Picking through the objects on display he discovers a detailed,
life-sized bronze sculpture of a rat. The sculpture is so interesting
and unique that he picks it up and asks the shop owner what it costs.
"Twelve dollars for the rat,
sir," says the shop owner, "and a thousand dollars more for
the story behind it."
"You can keep the story, old
man," he replies, "but I'll take the rat."

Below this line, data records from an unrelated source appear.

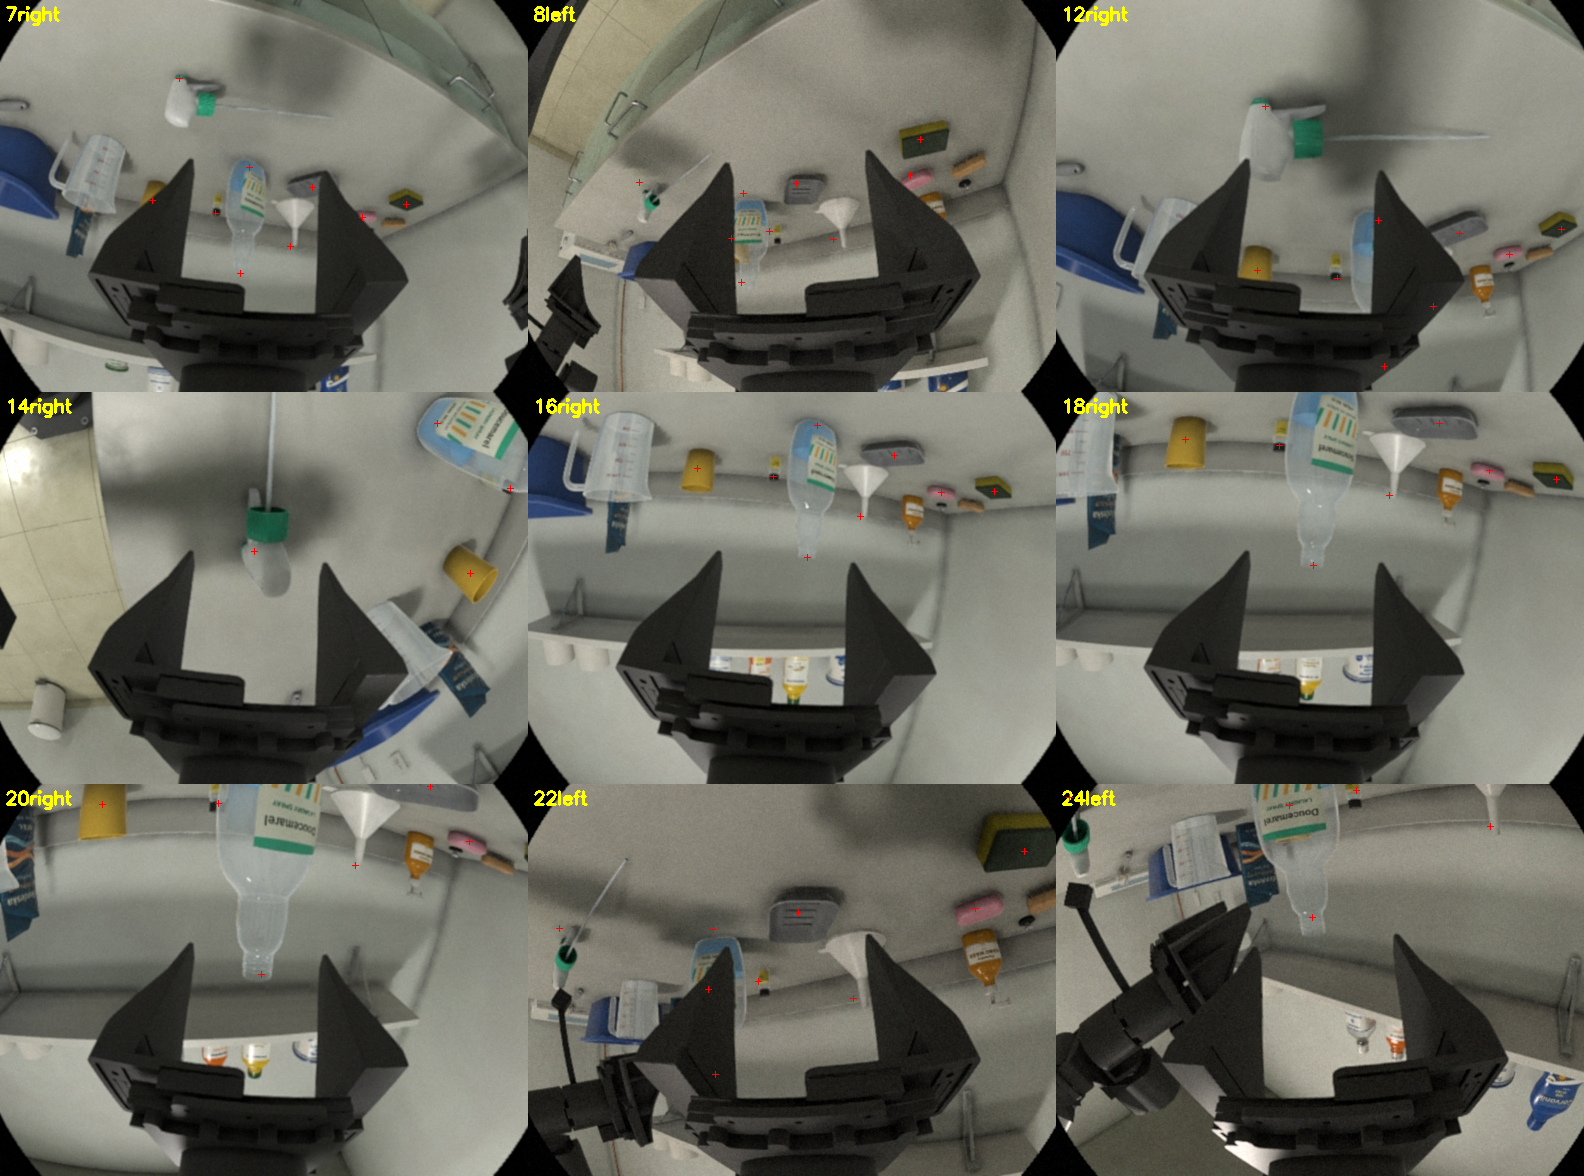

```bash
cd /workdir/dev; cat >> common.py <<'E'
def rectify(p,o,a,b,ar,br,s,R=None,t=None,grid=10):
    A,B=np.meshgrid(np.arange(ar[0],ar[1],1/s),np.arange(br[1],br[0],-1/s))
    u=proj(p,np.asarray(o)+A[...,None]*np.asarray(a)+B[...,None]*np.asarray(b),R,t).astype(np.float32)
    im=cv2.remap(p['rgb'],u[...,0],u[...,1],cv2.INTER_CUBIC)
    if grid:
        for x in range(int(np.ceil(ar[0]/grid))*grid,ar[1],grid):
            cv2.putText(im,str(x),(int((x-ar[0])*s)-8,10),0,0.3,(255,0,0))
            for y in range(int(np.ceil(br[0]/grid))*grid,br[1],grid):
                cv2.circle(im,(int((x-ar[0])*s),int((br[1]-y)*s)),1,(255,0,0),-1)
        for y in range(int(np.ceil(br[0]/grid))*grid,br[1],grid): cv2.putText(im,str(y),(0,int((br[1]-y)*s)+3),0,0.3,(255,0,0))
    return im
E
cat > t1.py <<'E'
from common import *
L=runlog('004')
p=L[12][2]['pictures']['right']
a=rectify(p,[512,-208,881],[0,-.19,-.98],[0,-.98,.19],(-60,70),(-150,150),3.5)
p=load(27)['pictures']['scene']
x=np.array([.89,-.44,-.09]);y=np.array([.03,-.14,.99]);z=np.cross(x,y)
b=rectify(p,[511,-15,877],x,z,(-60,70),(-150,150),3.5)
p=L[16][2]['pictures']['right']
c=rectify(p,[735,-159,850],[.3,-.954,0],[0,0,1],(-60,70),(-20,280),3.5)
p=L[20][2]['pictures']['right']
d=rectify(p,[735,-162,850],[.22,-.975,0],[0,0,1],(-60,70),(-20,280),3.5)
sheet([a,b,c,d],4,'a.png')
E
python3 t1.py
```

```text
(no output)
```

The transaction complete, the tourist
leaves the store with the bronze rat under his arm. As he crosses the
street in front of the store, two live rats emerge from a sewer drain
and fall into step behind him. Nervously looking over his shoulder, he
begins to walk faster, but every time he passes another sewer drain,
more rats come out and follow him. By the time he's walked two blocks,
at least a hundred rats are at his heels, and people begin to point
and shout. He walks even faster, and soon breaks into a trot as
multitudes of rats swarm from sewers, basements, vacant lots, and
abandoned cars. Rats by the thousands are at his heels, and as he sees
the waterfront at the bottom of the hill, he panics and starts to run
full tilt.
No matter how fast he runs, the rats
keep up, squealing hideously, now not just thousands but millions, so
that by the time he comes rushing up to the water's edge a trail of
rats twelve city blocks long is behind him. Making a mighty leap, he
jumps up onto a light post, grasping it with one arm while he hurls
the bronze rat into San Francisco Bay with the other, as far as he can
heave it. Pulling his legs up and clinging to the light post, he
watches in amazement as the seething tide of rats surges over the
breakwater into the sea, where they drown.
Shaken and mumbling, he makes his way
back to the antique shop.
"Ah, so you've come back for the
rest of the story," says the owner.
"No,"
says the tourist, "I was wondering if you have a bronze
lawyer."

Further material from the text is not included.